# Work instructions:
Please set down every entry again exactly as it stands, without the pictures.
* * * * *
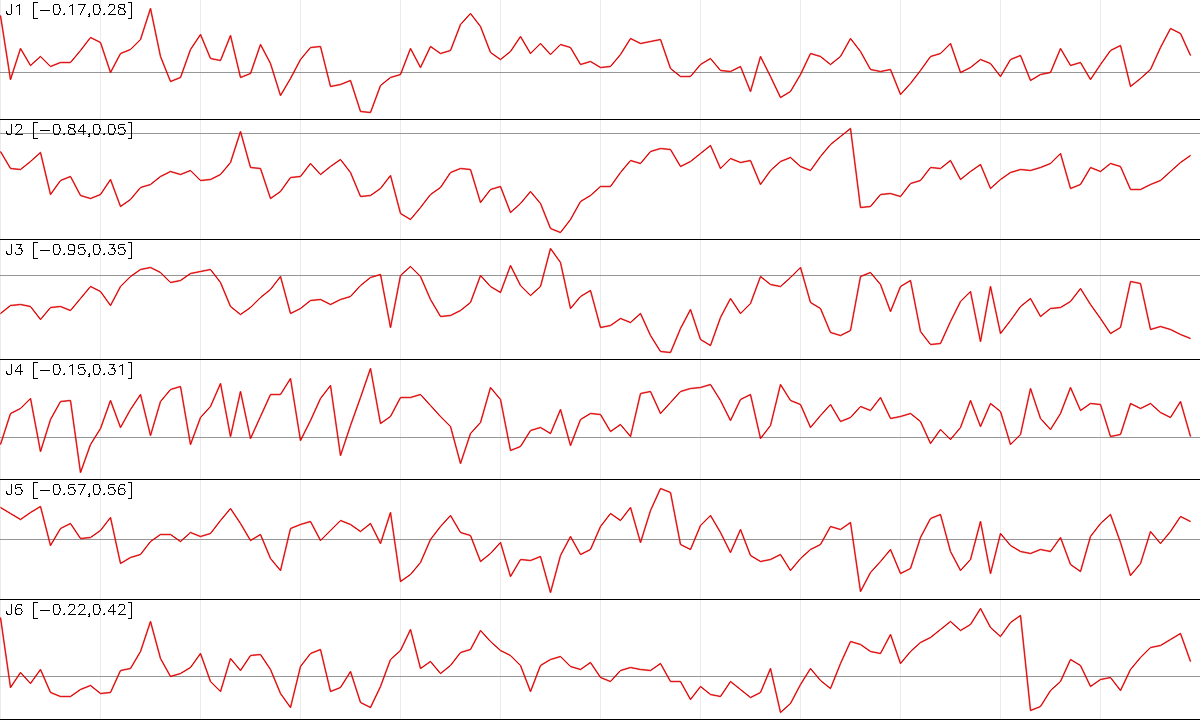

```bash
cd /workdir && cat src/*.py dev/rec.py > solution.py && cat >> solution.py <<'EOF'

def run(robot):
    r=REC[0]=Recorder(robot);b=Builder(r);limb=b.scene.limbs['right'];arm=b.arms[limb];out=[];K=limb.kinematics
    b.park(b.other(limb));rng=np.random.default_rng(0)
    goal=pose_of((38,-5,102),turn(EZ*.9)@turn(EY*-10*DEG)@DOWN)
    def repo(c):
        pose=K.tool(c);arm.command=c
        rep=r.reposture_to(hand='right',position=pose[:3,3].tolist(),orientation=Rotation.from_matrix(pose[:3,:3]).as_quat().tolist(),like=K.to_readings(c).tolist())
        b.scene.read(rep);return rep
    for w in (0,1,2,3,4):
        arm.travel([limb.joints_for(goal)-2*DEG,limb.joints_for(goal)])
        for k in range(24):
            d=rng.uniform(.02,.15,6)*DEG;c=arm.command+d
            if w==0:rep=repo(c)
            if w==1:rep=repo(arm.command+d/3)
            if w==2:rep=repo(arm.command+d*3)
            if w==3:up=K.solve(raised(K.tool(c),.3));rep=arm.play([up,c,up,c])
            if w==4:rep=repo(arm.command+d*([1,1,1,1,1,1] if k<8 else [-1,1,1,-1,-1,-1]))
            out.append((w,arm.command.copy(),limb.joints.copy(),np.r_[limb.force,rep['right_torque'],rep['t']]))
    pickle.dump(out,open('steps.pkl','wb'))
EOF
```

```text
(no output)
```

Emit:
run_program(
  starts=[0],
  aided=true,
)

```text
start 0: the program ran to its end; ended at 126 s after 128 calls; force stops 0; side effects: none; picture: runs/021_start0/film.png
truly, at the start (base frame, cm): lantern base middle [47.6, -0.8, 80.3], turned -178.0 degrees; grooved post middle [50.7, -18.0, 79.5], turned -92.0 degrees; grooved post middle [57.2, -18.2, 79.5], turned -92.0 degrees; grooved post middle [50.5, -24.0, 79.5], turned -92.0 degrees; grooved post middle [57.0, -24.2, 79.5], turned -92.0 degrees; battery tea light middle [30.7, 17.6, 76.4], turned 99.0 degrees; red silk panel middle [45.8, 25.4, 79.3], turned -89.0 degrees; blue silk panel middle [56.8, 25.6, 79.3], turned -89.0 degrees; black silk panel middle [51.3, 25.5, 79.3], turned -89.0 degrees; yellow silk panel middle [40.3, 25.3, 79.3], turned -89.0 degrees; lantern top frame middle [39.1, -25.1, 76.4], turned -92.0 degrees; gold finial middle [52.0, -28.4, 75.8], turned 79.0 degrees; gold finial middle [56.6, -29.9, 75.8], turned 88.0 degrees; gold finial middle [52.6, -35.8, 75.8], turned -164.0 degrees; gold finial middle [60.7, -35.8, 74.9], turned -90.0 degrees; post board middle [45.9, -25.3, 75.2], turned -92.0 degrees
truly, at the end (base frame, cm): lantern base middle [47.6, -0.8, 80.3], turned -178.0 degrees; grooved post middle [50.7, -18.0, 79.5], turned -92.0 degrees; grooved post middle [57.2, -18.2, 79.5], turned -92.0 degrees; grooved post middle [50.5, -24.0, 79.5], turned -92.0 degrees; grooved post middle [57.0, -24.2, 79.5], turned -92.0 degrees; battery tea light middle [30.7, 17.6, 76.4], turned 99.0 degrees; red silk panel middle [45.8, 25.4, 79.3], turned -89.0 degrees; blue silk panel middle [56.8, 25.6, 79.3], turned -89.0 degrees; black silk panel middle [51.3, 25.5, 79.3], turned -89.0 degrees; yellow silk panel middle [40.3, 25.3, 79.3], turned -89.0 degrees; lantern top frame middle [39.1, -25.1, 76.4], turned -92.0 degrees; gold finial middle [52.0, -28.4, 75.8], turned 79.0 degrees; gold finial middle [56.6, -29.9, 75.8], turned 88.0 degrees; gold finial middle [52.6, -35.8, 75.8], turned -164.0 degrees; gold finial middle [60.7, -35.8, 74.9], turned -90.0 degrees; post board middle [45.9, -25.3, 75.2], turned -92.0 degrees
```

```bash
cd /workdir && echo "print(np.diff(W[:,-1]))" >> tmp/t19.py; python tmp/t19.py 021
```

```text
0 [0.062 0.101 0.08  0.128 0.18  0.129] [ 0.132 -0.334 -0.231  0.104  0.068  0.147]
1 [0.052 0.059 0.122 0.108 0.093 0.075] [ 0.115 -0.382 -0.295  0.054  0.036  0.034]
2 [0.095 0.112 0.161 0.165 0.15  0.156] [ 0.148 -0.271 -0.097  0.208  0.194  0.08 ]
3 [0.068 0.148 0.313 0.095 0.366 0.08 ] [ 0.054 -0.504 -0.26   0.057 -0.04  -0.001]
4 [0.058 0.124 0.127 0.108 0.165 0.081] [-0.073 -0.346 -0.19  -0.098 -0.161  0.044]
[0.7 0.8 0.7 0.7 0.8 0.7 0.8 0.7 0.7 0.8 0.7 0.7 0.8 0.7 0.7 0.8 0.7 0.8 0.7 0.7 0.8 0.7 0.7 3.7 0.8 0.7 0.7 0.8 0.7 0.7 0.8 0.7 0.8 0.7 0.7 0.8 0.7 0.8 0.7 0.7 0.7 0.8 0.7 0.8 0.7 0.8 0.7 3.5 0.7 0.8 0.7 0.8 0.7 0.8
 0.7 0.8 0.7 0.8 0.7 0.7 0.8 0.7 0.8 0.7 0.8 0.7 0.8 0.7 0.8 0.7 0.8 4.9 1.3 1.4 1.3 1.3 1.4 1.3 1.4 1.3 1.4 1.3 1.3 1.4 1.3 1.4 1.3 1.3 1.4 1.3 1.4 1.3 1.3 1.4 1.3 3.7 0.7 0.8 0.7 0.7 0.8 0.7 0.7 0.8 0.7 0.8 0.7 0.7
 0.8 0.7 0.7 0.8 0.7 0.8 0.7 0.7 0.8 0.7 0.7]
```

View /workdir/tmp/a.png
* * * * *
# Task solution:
```bash
cd /workdir && cat src/*.py dev/rec.py > solution.py && cat >> solution.py <<'EOF'

def run(robot):
    r=REC[0]=Recorder(robot);b=Builder(r);limb=b.scene.limbs['right'];arm=b.arms[limb];out=[];K=limb.kinematics
    b.park(b.other(limb));rng=np.random.default_rng(0)
    goal=pose_of((38,-5,102),turn(EZ*.9)@turn(EY*-10*DEG)@DOWN)
    def repo(c):
        pose=K.tool(c);arm.command=c
        rep=r.reposture_to(hand='right',position=pose[:3,3].tolist(),orientation=Rotation.from_matrix(pose[:3,:3]).as_quat().tolist(),like=K.to_readings(c).tolist())
        b.scene.read(rep);return rep
    for w in (0,1,2,3,4):
        arm.travel([limb.joints_for(goal)-2*DEG,limb.joints_for(goal)])
        for k in range(24):
            d=rng.uniform(.02,.15,6)*DEG;c=arm.command+d
            if w==0:rep=repo(c)
            if w==1:rep=repo(arm.command+d/3)
            if w==2:rep=repo(arm.command+d*3)
            if w==3:up=K.solve(raised(K.tool(c),.3));rep=arm.play([up,c,up,c])
            if w==4:rep=repo(arm.command+d*([1,1,1,1,1,1] if k<8 else [-1,1,1,-1,-1,-1]))
            out.append((w,arm.command.copy(),limb.joints.copy(),np.r_[limb.force,rep['right_torque'],rep['t']]))
    pickle.dump(out,open('steps.pkl','wb'))
EOF
```

```text
(no output)
```

Emit:
run_program(
  starts=[0],
  aided=true,
)

```text
start 0: the program ran to its end; ended at 126 s after 128 calls; force stops 0; side effects: none; picture: runs/021_start0/film.png
truly, at the start (base frame, cm): lantern base middle [47.6, -0.8, 80.3], turned -178.0 degrees; grooved post middle [50.7, -18.0, 79.5], turned -92.0 degrees; grooved post middle [57.2, -18.2, 79.5], turned -92.0 degrees; grooved post middle [50.5, -24.0, 79.5], turned -92.0 degrees; grooved post middle [57.0, -24.2, 79.5], turned -92.0 degrees; battery tea light middle [30.7, 17.6, 76.4], turned 99.0 degrees; red silk panel middle [45.8, 25.4, 79.3], turned -89.0 degrees; blue silk panel middle [56.8, 25.6, 79.3], turned -89.0 degrees; black silk panel middle [51.3, 25.5, 79.3], turned -89.0 degrees; yellow silk panel middle [40.3, 25.3, 79.3], turned -89.0 degrees; lantern top frame middle [39.1, -25.1, 76.4], turned -92.0 degrees; gold finial middle [52.0, -28.4, 75.8], turned 79.0 degrees; gold finial middle [56.6, -29.9, 75.8], turned 88.0 degrees; gold finial middle [52.6, -35.8, 75.8], turned -164.0 degrees; gold finial middle [60.7, -35.8, 74.9], turned -90.0 degrees; post board middle [45.9, -25.3, 75.2], turned -92.0 degrees
truly, at the end (base frame, cm): lantern base middle [47.6, -0.8, 80.3], turned -178.0 degrees; grooved post middle [50.7, -18.0, 79.5], turned -92.0 degrees; grooved post middle [57.2, -18.2, 79.5], turned -92.0 degrees; grooved post middle [50.5, -24.0, 79.5], turned -92.0 degrees; grooved post middle [57.0, -24.2, 79.5], turned -92.0 degrees; battery tea light middle [30.7, 17.6, 76.4], turned 99.0 degrees; red silk panel middle [45.8, 25.4, 79.3], turned -89.0 degrees; blue silk panel middle [56.8, 25.6, 79.3], turned -89.0 degrees; black silk panel middle [51.3, 25.5, 79.3], turned -89.0 degrees; yellow silk panel middle [40.3, 25.3, 79.3], turned -89.0 degrees; lantern top frame middle [39.1, -25.1, 76.4], turned -92.0 degrees; gold finial middle [52.0, -28.4, 75.8], turned 79.0 degrees; gold finial middle [56.6, -29.9, 75.8], turned 88.0 degrees; gold finial middle [52.6, -35.8, 75.8], turned -164.0 degrees; gold finial middle [60.7, -35.8, 74.9], turned -90.0 degrees; post board middle [45.9, -25.3, 75.2], turned -92.0 degrees
```

```bash
cd /workdir && echo "print(np.diff(W[:,-1]))" >> tmp/t19.py; python tmp/t19.py 021
```

```text
0 [0.062 0.101 0.08  0.128 0.18  0.129] [ 0.132 -0.334 -0.231  0.104  0.068  0.147]
1 [0.052 0.059 0.122 0.108 0.093 0.075] [ 0.115 -0.382 -0.295  0.054  0.036  0.034]
2 [0.095 0.112 0.161 0.165 0.15  0.156] [ 0.148 -0.271 -0.097  0.208  0.194  0.08 ]
3 [0.068 0.148 0.313 0.095 0.366 0.08 ] [ 0.054 -0.504 -0.26   0.057 -0.04  -0.001]
4 [0.058 0.124 0.127 0.108 0.165 0.081] [-0.073 -0.346 -0.19  -0.098 -0.161  0.044]
[0.7 0.8 0.7 0.7 0.8 0.7 0.8 0.7 0.7 0.8 0.7 0.7 0.8 0.7 0.7 0.8 0.7 0.8 0.7 0.7 0.8 0.7 0.7 3.7 0.8 0.7 0.7 0.8 0.7 0.7 0.8 0.7 0.8 0.7 0.7 0.8 0.7 0.8 0.7 0.7 0.7 0.8 0.7 0.8 0.7 0.8 0.7 3.5 0.7 0.8 0.7 0.8 0.7 0.8
 0.7 0.8 0.7 0.8 0.7 0.7 0.8 0.7 0.8 0.7 0.8 0.7 0.8 0.7 0.8 0.7 0.8 4.9 1.3 1.4 1.3 1.3 1.4 1.3 1.4 1.3 1.4 1.3 1.3 1.4 1.3 1.4 1.3 1.3 1.4 1.3 1.4 1.3 1.3 1.4 1.3 3.7 0.7 0.8 0.7 0.7 0.8 0.7 0.7 0.8 0.7 0.8 0.7 0.7
 0.8 0.7 0.7 0.8 0.7 0.8 0.7 0.7 0.8 0.7 0.7]
```

View /workdir/tmp/a.png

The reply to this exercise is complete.